Ich zog meine Hand weg. »Aber er denkt doch …«

»Geht es hier darum, was Oliver denkt oder was die Leute denken?«

Ich starrte sie an. »Wovon redest du?«

Julias Hände umschlossen die Armlehne neben ihr. »Fast jeder um uns herum scheint zu glauben, wir sind ein Paar. Es geht hier gar nicht darum, was Oliver denkt, richtig?« Julias Stimme wurde lauter. »Du willst bloß nicht für eine Lesbe gehalten werden.«

Diesmal war es keine Frage, sondern eine Feststellung. Hatte sie recht?

»Warum, Scarlett?«

Meine Augenbrauen zogen sich zusammen. »Warum was?«

»Warum ist dir die Meinung der anderen so wichtig?«

Ich zuckte mit den Schultern. »Sie ist es. Was gibt es da mehr zu sagen? Nicht alles im Leben hat einen Grund, weißt du?«

Julia nickte. »Stimmt.«

Wir betrachteten einander für einen langen Moment.

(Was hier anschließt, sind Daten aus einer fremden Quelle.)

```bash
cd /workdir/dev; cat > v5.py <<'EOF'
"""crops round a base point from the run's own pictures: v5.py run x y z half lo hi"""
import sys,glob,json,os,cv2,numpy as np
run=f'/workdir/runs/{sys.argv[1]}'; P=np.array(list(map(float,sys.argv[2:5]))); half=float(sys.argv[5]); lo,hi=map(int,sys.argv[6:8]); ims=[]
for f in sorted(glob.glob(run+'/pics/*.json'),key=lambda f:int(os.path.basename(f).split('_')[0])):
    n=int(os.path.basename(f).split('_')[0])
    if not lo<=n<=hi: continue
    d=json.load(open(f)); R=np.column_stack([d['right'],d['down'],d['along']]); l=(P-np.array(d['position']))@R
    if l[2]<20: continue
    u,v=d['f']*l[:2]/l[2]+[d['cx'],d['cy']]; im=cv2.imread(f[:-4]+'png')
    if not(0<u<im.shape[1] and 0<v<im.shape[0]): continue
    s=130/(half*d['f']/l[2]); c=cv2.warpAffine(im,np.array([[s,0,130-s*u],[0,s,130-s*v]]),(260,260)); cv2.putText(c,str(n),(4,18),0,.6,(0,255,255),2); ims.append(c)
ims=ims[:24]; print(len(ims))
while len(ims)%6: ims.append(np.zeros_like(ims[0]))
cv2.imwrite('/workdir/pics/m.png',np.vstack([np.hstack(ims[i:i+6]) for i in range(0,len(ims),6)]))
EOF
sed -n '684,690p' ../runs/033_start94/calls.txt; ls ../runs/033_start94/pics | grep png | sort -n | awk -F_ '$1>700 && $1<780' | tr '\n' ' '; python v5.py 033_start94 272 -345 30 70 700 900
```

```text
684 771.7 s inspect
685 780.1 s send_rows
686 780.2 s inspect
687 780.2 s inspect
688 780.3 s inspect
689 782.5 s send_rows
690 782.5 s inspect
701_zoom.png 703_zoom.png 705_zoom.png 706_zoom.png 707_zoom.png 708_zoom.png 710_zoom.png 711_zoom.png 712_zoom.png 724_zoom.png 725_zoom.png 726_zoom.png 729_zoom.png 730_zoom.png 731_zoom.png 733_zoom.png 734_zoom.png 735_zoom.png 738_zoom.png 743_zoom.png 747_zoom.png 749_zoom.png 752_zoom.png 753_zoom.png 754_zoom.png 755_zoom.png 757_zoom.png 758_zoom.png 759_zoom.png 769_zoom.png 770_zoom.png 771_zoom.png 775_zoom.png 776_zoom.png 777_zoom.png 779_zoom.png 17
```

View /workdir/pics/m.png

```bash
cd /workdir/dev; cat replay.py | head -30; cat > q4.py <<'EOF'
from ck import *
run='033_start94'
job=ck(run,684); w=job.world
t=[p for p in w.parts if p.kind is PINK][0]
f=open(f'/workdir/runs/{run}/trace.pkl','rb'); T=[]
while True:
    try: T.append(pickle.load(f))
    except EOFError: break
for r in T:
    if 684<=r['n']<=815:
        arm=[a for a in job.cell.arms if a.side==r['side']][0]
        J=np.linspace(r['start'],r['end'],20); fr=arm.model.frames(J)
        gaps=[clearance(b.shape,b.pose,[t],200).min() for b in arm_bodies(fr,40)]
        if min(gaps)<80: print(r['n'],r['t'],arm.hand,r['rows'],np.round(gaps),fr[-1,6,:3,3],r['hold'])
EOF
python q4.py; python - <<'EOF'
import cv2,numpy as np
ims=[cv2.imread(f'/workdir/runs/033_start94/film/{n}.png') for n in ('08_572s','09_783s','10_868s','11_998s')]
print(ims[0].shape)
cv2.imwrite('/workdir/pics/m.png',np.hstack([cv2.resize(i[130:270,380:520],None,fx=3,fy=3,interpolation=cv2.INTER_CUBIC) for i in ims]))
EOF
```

Dann fragte Julia: »Wer bist du, Scarlett?«

Ich blinzelte einige Male. »Hä?«

Ein Lächeln huschte über Julias Gesicht. »Ich sage nicht, dass ich keine Fehler habe, aber im Großen und Ganzen bin ich zufrieden mit dem Menschen, der ich bin, und wie ich mein Leben lebe. Zweifellos gibt es Menschen, die das anders sehen. Aber die kommen und gehen.« Julia zeigte mit dem Daumen auf sich selbst. »Ich dagegen bin immer bei mir selbst und werde auch nie weggehen. Sollte es da nicht wichtiger sein, was ich über mich denke?«

Sie sah die Dinge zu simpel und unkompliziert. Das Leben funktionierte so aber nicht.

»Sind wir ein Paar?«, fragte Julia.

Ich riss die Augen auf. »Nein!«

»Wo ist also das Problem?«

»Na, d… d…«

Julia legte den Kopf zur Seite. »Ich frage noch mal: Warum ist dir die Meinung der anderen so wichtig?«

»Weil …« Eine furchtbare Traurigkeit überkam mich und ich begann zu weinen.

Julia schlang die Arme um meine Schultern.

Ich hielt mich an ihr fest. Was passierte hier gerade? Was zur Hölle war mit mir los?

»Schhh … es ist gut. Alles wird gut«, flüsterte Julia in mein Ohr.

»Ich will doch gar nicht, dass wir keine Freundinnen mehr sind«, jammerte ich und war dankbar, als Julia sich etwas von mir löste und mir ein Taschentuch reichte. Ich schnäuzte mir die Nase, stopfte das Tempo in meine Hosentasche und umarmte Julia erneut.

»Lass uns einfach sehen, wie sich alles entwickelt«, sagte Julia. »Womöglich sieht in ein paar Wochen alles schon ganz anders aus.«

Ich schmiegte mich an Julia an und entspannte. Wenn ich etwas im Leben gelernt hatte, dann, dass Probleme nie wegliefen, sich aber manchmal von alleine lösten. Vielleicht, nur vielleicht würde das ja dieses Mal auch passieren.